Leila de Lima was arrested in February 2017 (Villamor, 2017) and is still in prison.

16

Supreme Court Chief Justice Maria Lourdes Sereno was ousted from office in May 2018 on grounds that she had failed to fully disclose her personal wealth (Villamor, 2018).

17

Based on SWS (2019), Duterte's net satisfaction ratings from classes ABC are: +54 in 2016; increasing to +60 in 2017; and decreasing to +58 in 2018. Among class D: +65 in 2016; decreasing to +59 in 2017; and further down to +54 in 2018. Among class E: +63 in 2016; decreasing to +57 in 2017; and further down to +52 in 2018.

18

Evasco was Duterte's chief of staff when he was mayor of Davao City and served as his presidential campaign manager. The very first executive order signed by Duterte put Evasco in charge of 12 government agencies involved in dealing with poverty alleviation (Ranada, 2016).

20

Through Executive Order 9, signed by the president in December 2016.

21

Marcos was democratically elected in 1963, but ruled the country under martial law from 1972 to 1983.

22

Total net direct investments amounted to US$ 5.7 billion in 2015, US$ 8.3 billion in 2016, US$ 10.3 billion in 2017, and US$ 9.8 billion in 2018 (BSP, 2019).

23

The data from BSP (2019) on net foreign investment flows to the Philippines are as follows, with the year in brackets.
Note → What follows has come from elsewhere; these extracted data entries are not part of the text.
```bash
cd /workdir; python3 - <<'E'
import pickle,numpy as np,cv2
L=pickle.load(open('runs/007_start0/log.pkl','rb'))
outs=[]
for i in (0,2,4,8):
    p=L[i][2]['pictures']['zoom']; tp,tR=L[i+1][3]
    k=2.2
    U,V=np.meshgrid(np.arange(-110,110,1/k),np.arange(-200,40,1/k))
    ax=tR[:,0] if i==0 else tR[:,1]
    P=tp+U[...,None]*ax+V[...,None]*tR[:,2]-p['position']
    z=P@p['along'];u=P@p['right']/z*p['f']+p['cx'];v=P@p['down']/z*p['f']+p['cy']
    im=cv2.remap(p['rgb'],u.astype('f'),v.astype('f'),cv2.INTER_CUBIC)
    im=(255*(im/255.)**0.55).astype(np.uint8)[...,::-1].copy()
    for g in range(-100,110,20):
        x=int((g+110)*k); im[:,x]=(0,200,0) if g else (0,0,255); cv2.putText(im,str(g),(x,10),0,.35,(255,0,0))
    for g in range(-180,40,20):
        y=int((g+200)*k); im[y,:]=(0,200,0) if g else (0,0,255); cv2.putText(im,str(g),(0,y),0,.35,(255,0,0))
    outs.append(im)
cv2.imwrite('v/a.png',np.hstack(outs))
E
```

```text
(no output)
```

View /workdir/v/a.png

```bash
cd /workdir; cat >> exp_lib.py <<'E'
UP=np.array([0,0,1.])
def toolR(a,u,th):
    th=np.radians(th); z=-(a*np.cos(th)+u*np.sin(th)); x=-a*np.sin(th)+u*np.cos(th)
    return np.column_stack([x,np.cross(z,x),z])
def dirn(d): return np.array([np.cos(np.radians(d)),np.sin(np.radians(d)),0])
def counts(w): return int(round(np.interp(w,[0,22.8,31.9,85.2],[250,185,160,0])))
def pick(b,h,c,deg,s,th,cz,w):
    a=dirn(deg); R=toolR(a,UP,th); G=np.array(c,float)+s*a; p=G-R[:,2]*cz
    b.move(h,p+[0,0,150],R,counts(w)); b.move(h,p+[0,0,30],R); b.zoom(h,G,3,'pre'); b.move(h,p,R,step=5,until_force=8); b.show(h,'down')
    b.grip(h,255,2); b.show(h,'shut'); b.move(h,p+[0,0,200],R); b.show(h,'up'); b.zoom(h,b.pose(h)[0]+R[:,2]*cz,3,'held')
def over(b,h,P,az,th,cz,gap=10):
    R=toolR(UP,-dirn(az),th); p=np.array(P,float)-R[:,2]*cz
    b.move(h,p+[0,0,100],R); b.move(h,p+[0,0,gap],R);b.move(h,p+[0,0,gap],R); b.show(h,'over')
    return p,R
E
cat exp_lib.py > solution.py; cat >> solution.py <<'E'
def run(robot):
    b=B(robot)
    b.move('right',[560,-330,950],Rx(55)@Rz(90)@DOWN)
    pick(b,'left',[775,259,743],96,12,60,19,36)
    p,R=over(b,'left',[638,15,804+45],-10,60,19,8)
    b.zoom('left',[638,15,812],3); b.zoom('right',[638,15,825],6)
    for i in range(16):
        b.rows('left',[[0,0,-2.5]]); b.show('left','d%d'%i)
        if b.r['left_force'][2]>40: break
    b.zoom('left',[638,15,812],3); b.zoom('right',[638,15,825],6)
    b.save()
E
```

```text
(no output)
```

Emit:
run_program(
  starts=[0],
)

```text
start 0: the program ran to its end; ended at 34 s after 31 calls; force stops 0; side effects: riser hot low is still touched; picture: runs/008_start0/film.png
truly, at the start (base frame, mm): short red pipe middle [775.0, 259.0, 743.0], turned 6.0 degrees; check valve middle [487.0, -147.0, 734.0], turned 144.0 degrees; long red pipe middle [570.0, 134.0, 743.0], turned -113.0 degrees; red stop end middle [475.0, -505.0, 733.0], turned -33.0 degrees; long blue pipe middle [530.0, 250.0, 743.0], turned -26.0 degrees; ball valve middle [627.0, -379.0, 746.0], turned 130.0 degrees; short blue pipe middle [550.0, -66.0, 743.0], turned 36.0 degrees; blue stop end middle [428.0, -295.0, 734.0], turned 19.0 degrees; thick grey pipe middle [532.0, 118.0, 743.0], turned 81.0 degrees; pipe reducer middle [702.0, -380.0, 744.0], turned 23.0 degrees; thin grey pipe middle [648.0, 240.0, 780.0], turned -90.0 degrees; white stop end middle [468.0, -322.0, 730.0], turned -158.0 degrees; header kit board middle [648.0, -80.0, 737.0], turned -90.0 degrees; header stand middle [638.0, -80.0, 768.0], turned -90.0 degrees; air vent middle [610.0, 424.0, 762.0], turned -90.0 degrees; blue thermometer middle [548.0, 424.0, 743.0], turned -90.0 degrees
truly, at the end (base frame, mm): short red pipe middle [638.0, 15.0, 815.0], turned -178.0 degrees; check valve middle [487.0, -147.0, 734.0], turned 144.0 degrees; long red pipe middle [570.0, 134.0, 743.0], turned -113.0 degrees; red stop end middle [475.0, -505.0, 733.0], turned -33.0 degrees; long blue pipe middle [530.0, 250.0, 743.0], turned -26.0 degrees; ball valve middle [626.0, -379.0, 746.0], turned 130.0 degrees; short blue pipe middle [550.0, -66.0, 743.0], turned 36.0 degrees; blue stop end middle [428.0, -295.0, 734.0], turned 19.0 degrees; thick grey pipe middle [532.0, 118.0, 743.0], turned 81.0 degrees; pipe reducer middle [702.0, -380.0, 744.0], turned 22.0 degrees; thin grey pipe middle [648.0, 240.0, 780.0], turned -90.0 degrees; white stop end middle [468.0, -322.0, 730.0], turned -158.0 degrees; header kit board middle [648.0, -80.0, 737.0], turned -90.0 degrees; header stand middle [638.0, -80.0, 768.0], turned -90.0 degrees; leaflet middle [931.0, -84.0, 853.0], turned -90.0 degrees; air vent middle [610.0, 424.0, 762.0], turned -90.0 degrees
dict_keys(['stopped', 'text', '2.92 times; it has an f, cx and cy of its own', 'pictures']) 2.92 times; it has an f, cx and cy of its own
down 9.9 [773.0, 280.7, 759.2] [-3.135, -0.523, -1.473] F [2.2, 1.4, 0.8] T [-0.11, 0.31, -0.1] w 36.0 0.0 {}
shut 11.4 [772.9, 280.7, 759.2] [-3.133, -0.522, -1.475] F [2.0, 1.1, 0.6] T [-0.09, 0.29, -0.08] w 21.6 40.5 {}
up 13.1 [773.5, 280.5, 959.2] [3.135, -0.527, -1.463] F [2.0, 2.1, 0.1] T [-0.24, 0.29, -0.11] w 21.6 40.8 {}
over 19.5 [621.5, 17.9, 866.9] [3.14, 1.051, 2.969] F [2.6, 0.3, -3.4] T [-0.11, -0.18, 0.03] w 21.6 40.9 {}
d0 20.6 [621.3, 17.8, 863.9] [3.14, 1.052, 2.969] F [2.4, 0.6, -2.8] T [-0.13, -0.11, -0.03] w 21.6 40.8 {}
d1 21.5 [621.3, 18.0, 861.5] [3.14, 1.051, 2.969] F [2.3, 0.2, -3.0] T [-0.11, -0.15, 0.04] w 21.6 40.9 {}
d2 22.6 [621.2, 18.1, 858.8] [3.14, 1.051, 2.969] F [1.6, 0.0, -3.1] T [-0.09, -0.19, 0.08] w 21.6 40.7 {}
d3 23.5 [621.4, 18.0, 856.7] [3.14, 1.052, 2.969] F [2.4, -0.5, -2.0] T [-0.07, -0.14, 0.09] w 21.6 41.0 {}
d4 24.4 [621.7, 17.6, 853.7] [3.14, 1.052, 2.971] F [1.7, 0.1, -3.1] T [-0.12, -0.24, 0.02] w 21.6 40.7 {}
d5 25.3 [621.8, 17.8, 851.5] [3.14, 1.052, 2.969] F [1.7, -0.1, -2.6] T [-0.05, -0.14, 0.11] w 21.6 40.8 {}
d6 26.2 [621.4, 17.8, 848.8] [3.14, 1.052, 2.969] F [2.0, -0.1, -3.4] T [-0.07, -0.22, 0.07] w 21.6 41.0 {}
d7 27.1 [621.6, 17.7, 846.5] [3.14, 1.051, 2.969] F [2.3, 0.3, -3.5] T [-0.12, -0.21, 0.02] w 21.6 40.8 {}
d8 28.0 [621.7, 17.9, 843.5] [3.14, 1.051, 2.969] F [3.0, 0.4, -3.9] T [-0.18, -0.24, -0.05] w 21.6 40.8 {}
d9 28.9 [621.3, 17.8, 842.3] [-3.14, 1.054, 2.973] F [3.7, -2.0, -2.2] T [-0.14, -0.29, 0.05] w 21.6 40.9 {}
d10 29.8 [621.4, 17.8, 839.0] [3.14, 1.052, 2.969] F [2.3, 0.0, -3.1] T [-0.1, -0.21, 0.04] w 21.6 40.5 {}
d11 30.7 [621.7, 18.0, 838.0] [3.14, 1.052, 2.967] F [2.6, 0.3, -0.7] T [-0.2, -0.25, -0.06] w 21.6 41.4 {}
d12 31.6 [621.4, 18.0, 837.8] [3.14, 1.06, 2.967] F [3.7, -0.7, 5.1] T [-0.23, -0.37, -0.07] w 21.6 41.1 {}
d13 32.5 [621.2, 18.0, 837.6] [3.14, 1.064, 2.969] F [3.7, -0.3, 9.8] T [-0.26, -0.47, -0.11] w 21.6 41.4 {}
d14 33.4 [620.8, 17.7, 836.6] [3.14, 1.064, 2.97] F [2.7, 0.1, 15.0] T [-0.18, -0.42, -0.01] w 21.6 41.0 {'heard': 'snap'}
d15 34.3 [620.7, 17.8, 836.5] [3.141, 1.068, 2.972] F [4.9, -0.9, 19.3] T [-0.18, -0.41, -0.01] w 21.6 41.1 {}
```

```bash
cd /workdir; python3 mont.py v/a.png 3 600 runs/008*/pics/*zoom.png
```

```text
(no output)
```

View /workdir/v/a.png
Japan: US$ 394 million (2015); US$ 1.1 billion (2016); US$ 72 million (2017); and US$ 219 million (2018). USA: US$ 633 million (2015); US$ 84 million (2016); US$ 473 million (2017); and US$ 160 million (2018). EU: US$ 308 million (2015); US$ 107 million (2016); US$ 1.785 billion (2017); and US$ 347 million (2018).

24

Net foreign investment flows to the Philippines from China are as follows, with years in brackets: US$ 570,000 (2015); US$ 11 million (2016); US$ 29 million (2017); US$ 197 million (2018); and US$ 100 million (January to June 2019) (BSP, 2019),

25

Republic Act 10533, known as the K+12 Act, was signed into law in May 2013 and increased compulsory basic education from 10 to 12 years while also making kindergarten education compulsory.

26

The Lancet Commission on Investing in Health, chaired by former World Bank chief economist Lawrence Summers, is an independent group of 25 leading economists and global health experts.

27

According to the World Bank (2019), US$ 505 million was made available by the World Bank to the Philippines to finance the Social Welfare and Development Reform Project I from 2009 to 2015. An additional US$ 450 million was made available for the second phase of the project (2016–19), to which a further US$ 300 million has been added to extend support through to 2021.

28

This relates to the tax reform package mentioned in the first section of this article (see also footnote 13). Changes to the system of direct taxation include simplifying the personal income taxation schedule and decreasing rates of estate and donors’ taxation. Changes to the system of indirect taxation include broadening the base of value‐added taxes, increasing excise taxes on petroleum products and automobiles, imposing taxes on sugary drinks, and increasing excise taxes on cigarettes.

29

Reforms to devolve political power and administration in the 1990s have led to the fragmentation of healthcare delivery in the Philippines. Those reforms demolished the integrated referral system and placed the burden of primary healthcare provision onto fiscally weak local government units. As a result, there is a dearth of primary health facilities, and hospitals are the most significant providers of healthcare in the country.